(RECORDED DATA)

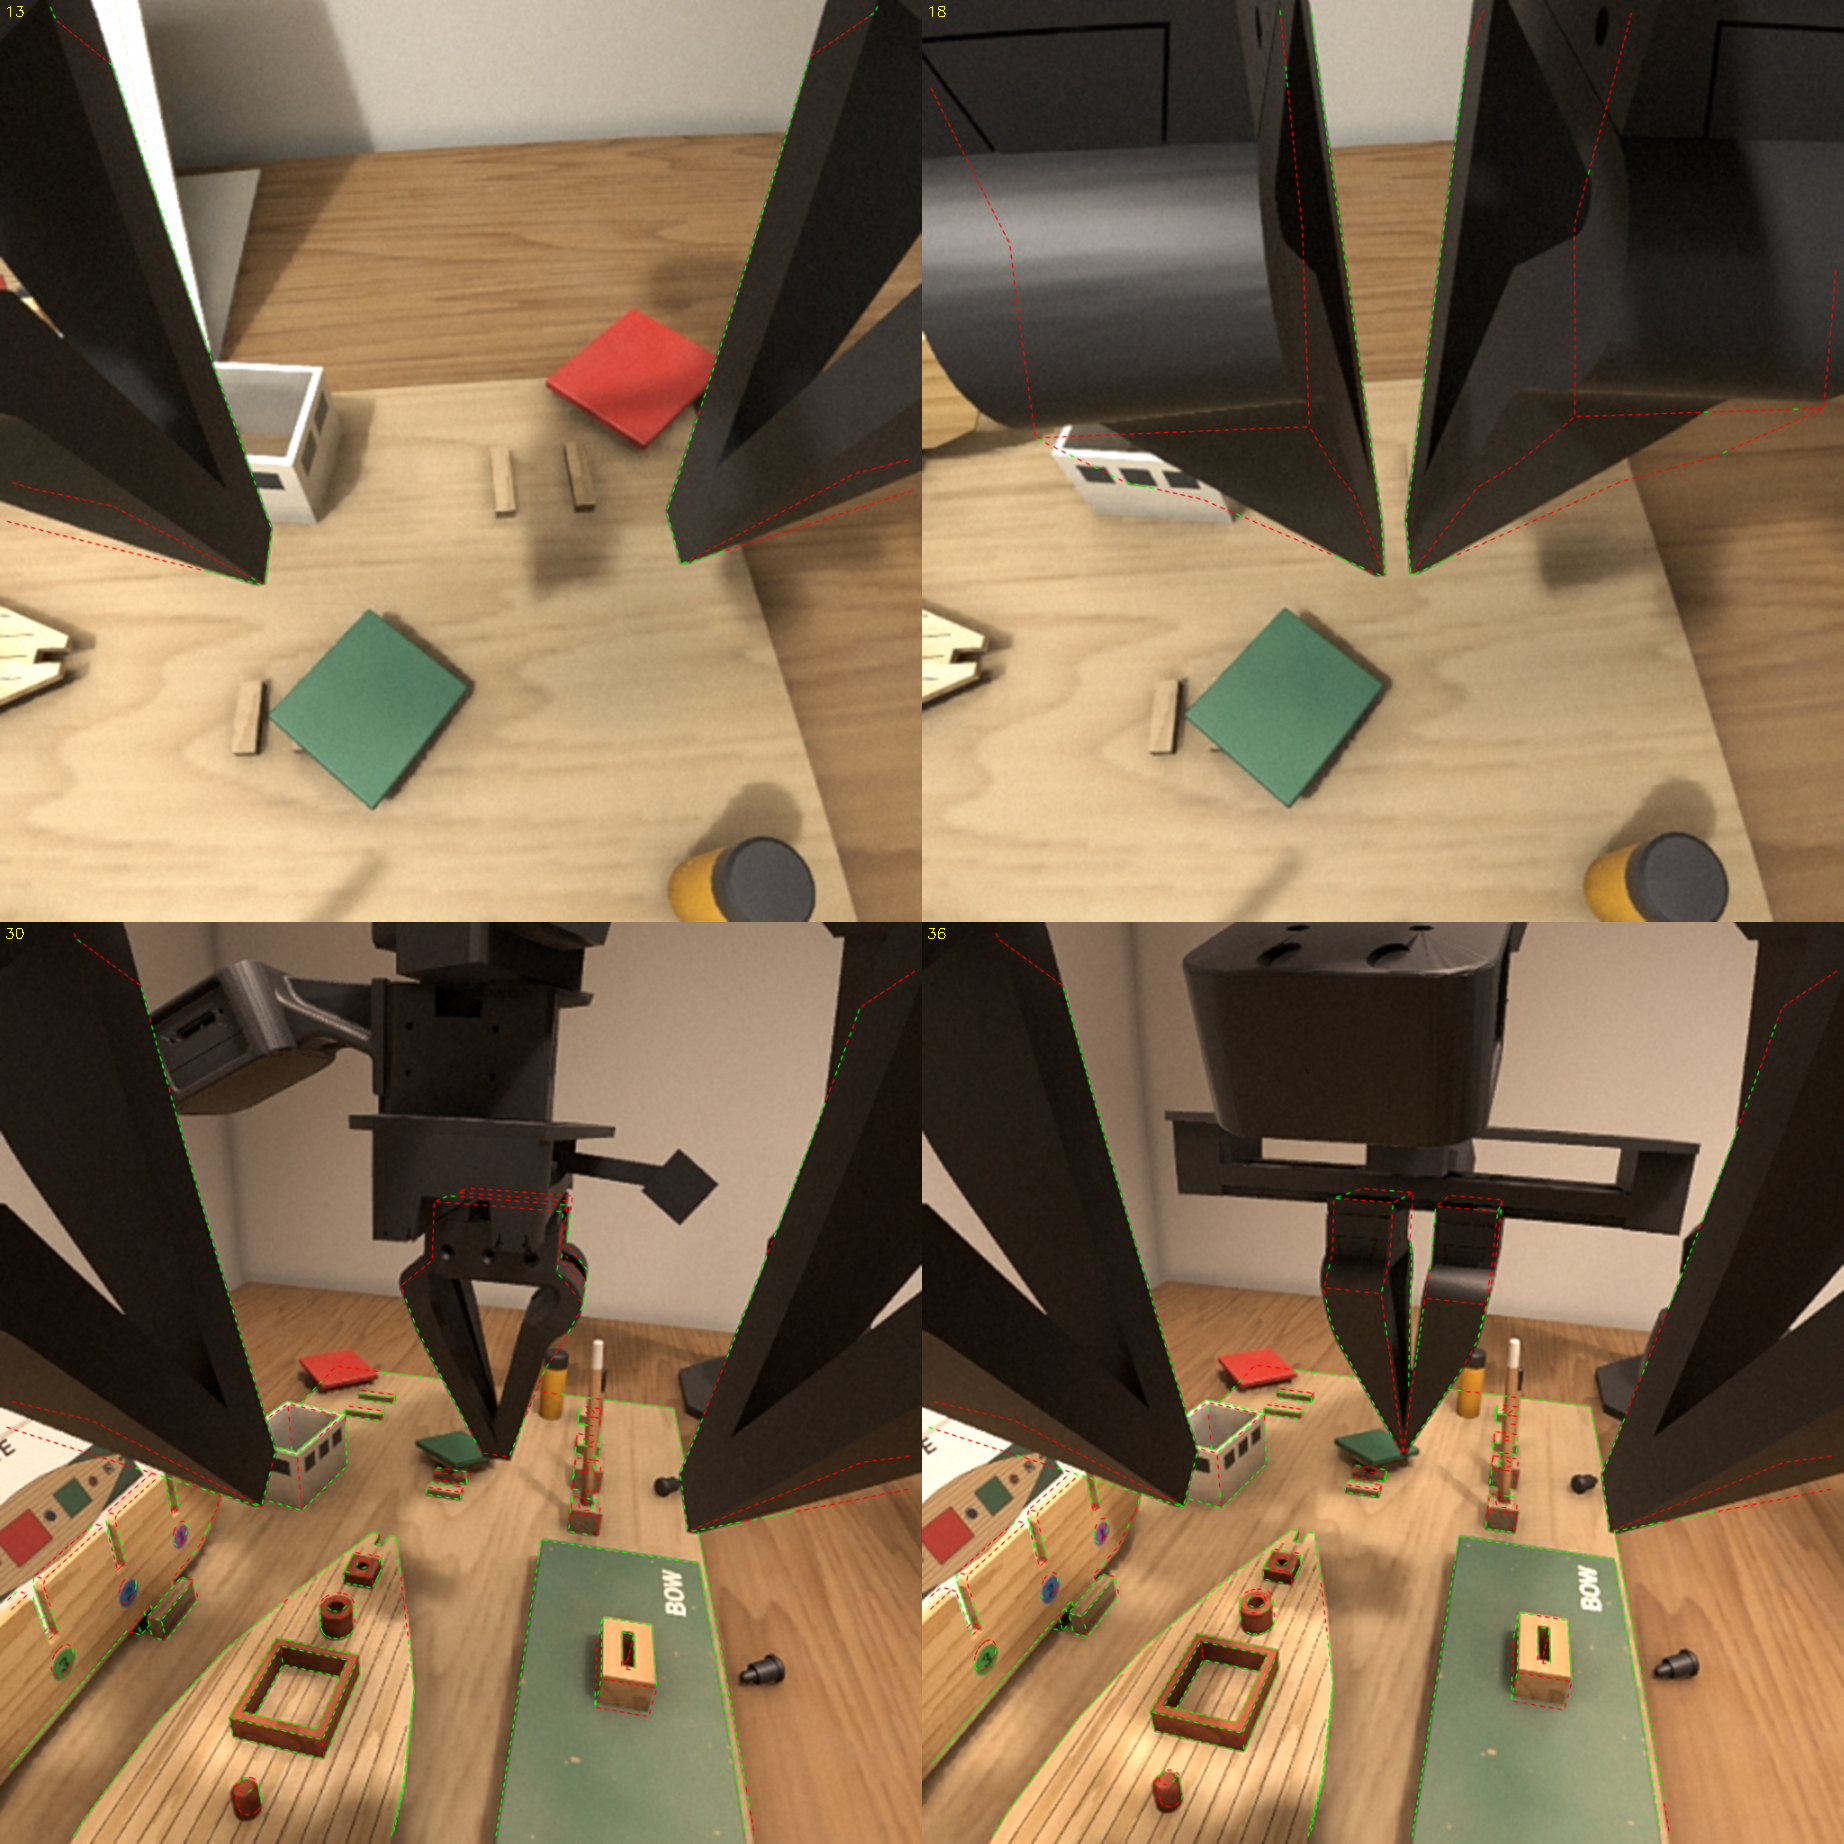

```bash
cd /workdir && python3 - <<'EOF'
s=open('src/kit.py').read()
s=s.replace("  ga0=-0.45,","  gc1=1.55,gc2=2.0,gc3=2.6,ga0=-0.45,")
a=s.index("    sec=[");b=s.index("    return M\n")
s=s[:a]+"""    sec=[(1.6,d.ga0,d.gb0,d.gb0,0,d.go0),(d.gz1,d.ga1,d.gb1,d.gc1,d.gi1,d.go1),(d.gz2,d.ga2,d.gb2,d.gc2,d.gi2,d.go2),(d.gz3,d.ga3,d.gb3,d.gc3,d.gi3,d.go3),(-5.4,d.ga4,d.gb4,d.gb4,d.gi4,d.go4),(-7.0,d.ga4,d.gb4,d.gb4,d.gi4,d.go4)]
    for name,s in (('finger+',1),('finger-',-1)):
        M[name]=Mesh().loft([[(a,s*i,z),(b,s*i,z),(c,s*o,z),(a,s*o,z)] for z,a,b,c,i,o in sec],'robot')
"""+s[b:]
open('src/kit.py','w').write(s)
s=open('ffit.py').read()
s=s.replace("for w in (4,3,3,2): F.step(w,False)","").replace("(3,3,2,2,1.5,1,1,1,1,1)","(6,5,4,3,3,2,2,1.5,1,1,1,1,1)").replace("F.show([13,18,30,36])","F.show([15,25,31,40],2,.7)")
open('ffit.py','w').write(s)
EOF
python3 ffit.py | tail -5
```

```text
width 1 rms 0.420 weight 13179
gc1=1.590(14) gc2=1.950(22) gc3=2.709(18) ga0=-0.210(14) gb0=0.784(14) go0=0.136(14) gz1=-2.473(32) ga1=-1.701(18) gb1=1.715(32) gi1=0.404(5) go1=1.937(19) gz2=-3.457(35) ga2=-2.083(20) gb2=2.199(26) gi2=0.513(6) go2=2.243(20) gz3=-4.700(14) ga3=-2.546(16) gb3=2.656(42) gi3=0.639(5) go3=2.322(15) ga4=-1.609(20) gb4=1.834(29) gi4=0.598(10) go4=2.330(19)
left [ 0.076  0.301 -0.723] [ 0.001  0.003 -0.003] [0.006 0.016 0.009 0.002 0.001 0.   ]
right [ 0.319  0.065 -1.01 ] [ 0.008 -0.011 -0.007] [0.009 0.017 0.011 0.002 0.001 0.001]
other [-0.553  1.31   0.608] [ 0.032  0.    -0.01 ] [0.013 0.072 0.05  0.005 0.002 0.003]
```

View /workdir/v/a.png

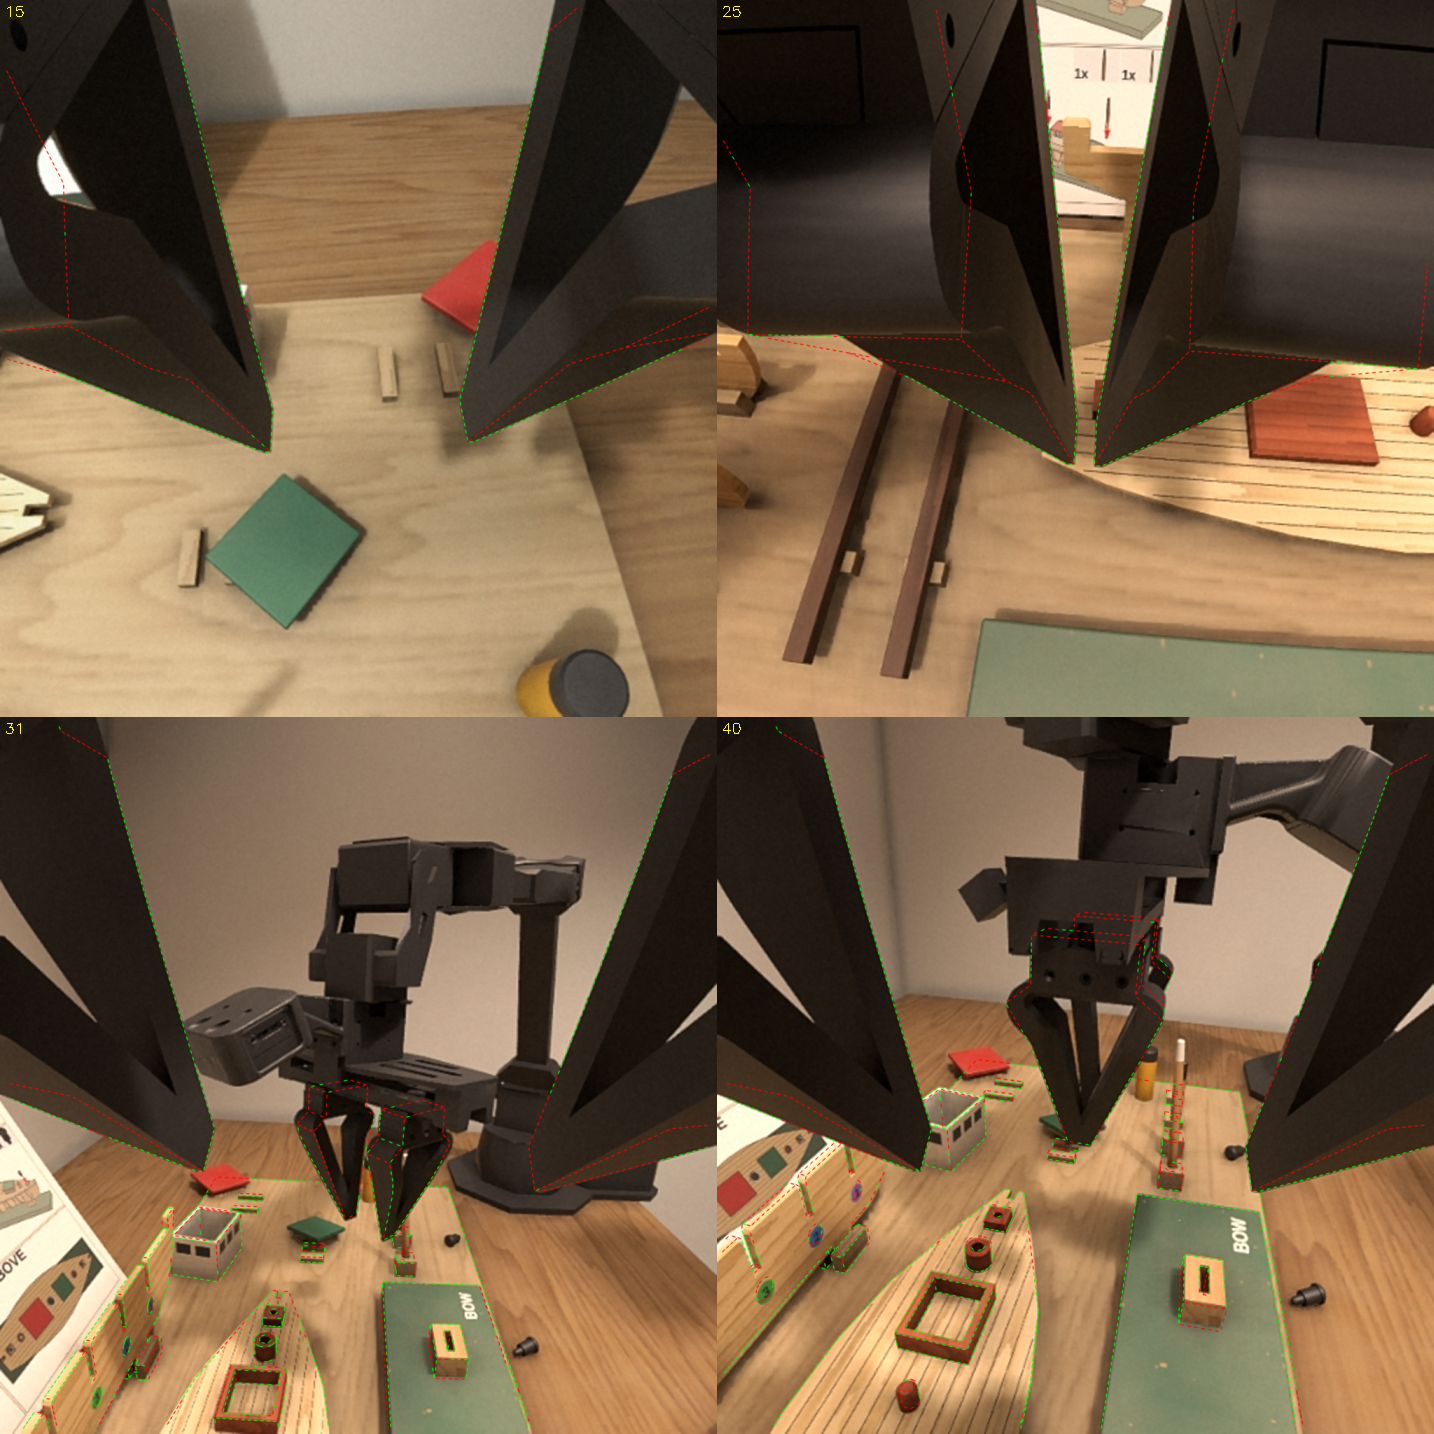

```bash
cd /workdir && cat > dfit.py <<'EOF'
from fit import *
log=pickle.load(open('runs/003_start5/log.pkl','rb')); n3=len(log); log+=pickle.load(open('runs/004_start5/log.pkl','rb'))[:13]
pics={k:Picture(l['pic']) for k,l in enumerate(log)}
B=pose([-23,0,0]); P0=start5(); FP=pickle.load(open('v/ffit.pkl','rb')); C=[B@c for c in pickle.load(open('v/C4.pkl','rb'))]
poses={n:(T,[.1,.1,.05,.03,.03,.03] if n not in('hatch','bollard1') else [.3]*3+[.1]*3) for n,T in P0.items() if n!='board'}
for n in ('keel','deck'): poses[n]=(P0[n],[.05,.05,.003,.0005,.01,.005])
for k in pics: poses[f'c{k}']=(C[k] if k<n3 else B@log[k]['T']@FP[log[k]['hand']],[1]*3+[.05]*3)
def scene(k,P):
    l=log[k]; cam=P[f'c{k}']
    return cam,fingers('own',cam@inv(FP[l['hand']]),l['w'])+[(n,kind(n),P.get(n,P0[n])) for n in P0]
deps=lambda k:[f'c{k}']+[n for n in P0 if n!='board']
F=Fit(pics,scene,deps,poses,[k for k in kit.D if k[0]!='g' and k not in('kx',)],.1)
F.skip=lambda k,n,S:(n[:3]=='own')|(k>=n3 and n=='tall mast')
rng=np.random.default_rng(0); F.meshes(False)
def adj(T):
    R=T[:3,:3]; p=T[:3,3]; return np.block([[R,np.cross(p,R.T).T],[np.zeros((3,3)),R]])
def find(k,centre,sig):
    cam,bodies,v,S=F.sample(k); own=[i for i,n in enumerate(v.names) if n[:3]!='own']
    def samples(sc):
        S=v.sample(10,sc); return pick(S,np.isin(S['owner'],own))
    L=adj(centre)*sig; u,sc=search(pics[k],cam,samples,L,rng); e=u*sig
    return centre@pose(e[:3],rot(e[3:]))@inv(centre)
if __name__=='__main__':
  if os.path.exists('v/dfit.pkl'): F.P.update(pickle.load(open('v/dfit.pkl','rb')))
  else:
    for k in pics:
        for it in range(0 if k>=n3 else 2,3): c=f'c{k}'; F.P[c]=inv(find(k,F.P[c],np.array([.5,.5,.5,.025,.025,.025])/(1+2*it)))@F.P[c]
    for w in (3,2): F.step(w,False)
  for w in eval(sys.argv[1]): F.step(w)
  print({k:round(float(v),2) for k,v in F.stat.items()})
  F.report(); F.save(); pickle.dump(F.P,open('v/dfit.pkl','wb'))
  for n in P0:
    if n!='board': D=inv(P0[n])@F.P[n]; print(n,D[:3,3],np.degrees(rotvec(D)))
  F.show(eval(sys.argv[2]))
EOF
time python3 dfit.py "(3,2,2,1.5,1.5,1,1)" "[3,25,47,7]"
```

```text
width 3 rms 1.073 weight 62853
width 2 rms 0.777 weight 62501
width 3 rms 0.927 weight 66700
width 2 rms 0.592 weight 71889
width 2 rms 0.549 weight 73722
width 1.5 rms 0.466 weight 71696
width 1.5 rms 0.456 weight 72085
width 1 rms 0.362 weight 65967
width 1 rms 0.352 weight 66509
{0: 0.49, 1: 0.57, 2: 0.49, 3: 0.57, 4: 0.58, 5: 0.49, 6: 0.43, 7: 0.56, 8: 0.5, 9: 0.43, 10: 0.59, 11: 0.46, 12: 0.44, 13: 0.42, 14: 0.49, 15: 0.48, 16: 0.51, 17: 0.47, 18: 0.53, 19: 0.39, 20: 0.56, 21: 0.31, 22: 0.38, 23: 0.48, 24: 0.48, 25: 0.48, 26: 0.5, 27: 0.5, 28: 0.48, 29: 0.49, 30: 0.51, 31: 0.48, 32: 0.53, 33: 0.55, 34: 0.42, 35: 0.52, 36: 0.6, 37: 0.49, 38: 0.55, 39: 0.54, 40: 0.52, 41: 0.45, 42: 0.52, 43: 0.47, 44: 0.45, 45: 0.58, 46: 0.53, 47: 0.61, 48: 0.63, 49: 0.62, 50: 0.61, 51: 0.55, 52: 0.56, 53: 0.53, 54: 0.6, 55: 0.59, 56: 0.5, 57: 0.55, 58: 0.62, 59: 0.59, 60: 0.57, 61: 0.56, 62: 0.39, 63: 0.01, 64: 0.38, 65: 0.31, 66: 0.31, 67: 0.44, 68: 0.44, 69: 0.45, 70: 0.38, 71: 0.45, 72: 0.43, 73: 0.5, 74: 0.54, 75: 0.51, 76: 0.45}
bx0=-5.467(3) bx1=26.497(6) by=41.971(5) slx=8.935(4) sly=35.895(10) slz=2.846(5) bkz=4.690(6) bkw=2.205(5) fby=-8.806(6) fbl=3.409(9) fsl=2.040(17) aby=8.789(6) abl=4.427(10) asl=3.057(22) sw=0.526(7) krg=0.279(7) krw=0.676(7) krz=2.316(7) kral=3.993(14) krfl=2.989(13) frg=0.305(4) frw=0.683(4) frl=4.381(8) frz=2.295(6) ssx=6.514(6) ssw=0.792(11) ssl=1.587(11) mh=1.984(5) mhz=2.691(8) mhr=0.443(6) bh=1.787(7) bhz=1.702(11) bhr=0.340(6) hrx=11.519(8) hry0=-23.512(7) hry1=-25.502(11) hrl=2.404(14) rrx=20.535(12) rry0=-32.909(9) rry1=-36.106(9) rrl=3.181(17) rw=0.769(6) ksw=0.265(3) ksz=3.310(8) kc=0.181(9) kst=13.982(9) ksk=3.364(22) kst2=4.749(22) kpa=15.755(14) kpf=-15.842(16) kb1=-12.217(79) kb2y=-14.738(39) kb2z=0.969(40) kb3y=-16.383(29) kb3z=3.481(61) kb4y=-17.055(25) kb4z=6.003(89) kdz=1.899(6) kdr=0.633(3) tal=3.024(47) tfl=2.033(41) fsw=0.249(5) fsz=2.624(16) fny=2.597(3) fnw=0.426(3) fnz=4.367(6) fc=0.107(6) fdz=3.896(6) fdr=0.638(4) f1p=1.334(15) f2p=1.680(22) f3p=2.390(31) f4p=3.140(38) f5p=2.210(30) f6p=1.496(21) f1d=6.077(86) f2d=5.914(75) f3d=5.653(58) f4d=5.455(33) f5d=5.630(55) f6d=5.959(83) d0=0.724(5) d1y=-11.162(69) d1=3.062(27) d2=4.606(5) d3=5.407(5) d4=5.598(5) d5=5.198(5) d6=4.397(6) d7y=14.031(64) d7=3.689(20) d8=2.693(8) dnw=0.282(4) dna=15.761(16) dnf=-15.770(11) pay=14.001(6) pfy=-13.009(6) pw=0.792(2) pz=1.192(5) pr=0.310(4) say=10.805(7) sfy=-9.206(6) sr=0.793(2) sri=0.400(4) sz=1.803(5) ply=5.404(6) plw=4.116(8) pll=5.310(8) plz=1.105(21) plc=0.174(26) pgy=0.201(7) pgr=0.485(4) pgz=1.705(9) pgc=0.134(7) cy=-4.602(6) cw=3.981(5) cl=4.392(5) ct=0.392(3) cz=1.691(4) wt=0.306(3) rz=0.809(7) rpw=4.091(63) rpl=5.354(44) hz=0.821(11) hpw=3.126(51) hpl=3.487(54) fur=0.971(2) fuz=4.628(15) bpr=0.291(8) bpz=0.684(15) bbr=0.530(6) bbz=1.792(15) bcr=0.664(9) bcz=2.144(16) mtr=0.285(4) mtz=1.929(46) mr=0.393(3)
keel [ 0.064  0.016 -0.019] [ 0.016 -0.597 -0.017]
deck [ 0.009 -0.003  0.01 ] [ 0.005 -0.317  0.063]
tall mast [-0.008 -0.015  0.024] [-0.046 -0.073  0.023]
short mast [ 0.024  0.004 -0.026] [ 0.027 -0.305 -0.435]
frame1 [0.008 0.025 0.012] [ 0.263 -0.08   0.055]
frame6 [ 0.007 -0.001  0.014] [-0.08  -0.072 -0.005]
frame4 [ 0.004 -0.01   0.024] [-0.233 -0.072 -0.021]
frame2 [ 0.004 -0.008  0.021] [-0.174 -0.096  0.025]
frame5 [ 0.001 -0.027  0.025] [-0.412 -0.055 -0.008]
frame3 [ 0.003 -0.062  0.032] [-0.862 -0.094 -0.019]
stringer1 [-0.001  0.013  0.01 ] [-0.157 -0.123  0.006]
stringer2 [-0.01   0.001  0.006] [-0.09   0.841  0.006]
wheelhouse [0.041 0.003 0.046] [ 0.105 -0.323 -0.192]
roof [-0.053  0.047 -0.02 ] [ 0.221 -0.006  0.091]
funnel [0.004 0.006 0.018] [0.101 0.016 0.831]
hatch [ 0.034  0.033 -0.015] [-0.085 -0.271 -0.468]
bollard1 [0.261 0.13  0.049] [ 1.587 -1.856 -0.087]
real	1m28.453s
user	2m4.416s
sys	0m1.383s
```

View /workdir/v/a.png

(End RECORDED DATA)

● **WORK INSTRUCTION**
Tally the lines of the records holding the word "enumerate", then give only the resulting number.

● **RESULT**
2